Kolkata experiences a tropical climate, with wet and dry seasons. Kolkata arguably has three seasons: summer, winter and monsoon. Summers are hot and humid, with temperatures soaring as high as 104ºF (40ºC) during the months of May and June. The summer months are often punctuated with dusty squalls, followed by hail or thunderstorms, bringing slight relief from the humidity and heat. Winters are short, lasting only about two to three months, with temperatures dropping to 54°F (9°C) during the day between December and January. There are occasional showers in winter but the wet season is brought by the monsoon between June and September, when the city receives a lot of rain. Visiting during the monsoon season is not recommended.
The best time to visit Kolkata is in the cooler months between October and April. February is probably the best month of all from a weather perspective. Kolkata has a problem with pollution and there is regularly haze and smog in the city reducing visibility. In winter the mornings are often hazy and misty, but there is usually sunshine in the afternoons.

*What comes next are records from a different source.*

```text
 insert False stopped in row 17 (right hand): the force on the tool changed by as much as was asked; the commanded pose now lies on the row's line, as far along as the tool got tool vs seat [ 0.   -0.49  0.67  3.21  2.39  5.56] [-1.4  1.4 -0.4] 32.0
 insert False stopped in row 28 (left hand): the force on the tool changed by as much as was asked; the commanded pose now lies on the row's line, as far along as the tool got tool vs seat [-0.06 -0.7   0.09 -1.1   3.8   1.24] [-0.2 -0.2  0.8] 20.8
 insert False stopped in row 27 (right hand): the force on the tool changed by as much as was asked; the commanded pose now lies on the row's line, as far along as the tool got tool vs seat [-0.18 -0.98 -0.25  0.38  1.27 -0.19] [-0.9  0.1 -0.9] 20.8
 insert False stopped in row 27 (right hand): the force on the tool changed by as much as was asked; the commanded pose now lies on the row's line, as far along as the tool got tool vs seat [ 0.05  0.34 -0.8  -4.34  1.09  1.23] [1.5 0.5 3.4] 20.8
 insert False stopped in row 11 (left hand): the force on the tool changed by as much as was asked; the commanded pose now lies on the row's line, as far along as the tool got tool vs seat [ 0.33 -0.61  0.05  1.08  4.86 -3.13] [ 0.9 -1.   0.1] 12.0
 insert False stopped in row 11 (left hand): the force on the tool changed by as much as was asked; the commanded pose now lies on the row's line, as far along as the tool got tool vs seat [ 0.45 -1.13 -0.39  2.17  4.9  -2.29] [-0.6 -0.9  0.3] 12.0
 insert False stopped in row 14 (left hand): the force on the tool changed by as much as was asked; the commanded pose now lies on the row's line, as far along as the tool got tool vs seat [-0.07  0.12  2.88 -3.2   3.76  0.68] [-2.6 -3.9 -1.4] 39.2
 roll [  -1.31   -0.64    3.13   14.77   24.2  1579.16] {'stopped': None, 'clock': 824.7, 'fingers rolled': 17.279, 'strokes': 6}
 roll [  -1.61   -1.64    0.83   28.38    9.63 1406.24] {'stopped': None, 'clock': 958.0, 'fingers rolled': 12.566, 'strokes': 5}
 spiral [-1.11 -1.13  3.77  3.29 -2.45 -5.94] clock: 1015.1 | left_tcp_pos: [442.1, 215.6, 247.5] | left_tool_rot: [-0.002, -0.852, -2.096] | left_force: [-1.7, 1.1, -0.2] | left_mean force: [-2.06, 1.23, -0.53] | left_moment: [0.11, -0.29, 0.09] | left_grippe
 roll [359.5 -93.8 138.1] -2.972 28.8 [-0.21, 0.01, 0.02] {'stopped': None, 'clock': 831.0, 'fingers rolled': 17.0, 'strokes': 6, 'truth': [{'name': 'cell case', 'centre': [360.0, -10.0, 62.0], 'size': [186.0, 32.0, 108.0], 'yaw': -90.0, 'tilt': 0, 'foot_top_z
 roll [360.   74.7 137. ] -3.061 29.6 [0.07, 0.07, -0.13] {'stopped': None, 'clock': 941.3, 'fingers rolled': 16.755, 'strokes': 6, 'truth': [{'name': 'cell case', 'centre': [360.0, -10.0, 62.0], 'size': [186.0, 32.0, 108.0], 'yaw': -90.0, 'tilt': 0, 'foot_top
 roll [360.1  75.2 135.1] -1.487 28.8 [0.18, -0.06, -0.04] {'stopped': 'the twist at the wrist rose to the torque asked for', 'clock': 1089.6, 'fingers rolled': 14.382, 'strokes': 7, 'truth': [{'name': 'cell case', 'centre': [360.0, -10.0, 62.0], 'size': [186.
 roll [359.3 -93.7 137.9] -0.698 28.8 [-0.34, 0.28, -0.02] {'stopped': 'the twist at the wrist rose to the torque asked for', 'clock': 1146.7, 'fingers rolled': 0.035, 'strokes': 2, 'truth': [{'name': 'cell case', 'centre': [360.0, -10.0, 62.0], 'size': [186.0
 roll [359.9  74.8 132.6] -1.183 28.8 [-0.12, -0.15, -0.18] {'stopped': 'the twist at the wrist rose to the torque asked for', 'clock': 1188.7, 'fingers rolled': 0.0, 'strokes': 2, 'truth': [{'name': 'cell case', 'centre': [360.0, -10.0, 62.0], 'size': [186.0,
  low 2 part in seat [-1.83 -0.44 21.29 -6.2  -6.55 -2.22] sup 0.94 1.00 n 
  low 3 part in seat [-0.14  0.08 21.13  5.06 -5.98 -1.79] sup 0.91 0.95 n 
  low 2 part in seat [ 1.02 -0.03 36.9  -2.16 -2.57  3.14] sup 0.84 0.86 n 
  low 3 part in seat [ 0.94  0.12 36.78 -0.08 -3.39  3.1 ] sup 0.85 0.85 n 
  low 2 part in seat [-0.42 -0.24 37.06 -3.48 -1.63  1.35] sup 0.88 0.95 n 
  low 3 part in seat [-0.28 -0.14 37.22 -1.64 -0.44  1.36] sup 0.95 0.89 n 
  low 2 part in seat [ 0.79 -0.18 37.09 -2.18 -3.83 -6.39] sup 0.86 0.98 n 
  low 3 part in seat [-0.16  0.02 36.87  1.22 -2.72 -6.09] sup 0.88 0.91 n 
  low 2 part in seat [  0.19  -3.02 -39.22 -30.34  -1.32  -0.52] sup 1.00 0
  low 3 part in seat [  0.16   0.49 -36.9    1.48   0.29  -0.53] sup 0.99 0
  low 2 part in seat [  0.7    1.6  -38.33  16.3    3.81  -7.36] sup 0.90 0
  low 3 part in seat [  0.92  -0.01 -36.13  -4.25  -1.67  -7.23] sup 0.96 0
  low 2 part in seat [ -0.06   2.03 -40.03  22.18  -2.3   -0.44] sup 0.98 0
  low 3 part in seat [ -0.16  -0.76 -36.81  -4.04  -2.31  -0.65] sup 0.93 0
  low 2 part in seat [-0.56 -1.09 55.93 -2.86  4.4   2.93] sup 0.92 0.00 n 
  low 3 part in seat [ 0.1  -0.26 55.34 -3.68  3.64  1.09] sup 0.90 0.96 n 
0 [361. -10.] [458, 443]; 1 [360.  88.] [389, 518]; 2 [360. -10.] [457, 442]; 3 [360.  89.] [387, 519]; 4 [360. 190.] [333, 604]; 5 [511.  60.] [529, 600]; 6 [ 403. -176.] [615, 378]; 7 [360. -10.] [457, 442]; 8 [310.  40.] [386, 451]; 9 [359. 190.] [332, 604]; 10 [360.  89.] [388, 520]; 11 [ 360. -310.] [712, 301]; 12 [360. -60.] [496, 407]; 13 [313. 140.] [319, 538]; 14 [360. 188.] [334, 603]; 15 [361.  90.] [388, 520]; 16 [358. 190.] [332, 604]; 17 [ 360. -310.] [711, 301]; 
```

Kolkata has one of the best transport networks in the country. The metro runs the length of the city, and trams and buses provide wide coverage as well. Car hire is available, with drivers included; Uber is another option. Tourists are advised to not even attempt to drive around Kolkata, which is simply too congested and chaotic and will be overly stressful for the uninitiated.
As in all Indian cities, traffic congestion is a problem that results in frequent, noisy gridlock. Walking from one attraction to the other is, therefore, often the quickest way of getting around. Some of the attractions are conveniently close together, especially in some of the old, colonial neighbourhoods, but it is a huge city so some transport other than feet will be required.
Kolkata is associated powerfully in the global imagination with the inspiring figure of Mother Teresa. Mother House, which her order still uses as a headquarters and where visitors can see her tomb and a small museum, is one of the top attractions in Kolkata. It is also a city of scholars, with many cultural attractions and some impressive colonial architecture. The India Museum, India's oldest, largest and arguably best museum, is a must for those interested in the history of the country. The lovely Victoria Memorial is celebrated as one of the architectural gems of the colonial period. The Marble Palace, an eccentric, privately owned mansion with some intriguing features is also very popular.
A deeply religious city representing several faiths, some striking temples often top the list of things to see in Kolkata. The Kalighat Temple is the city's holiest site, and those willing to brave the hordes of worshippers and pilgrims will find this attraction to be a profound experience. The Sri Mayapur Chandrodaya Temple, frequented by devotees of Lord Krishna, is popular with tourists; and the Dakshineshwar Kali Temple, stunning architecturally, is another favourite.
For a break from traditional cultural sightseeing, wander through the spooky 18th-century South Park Street Cemetery, or visit the Great Banyan Tree in the Indian Botanical Garden.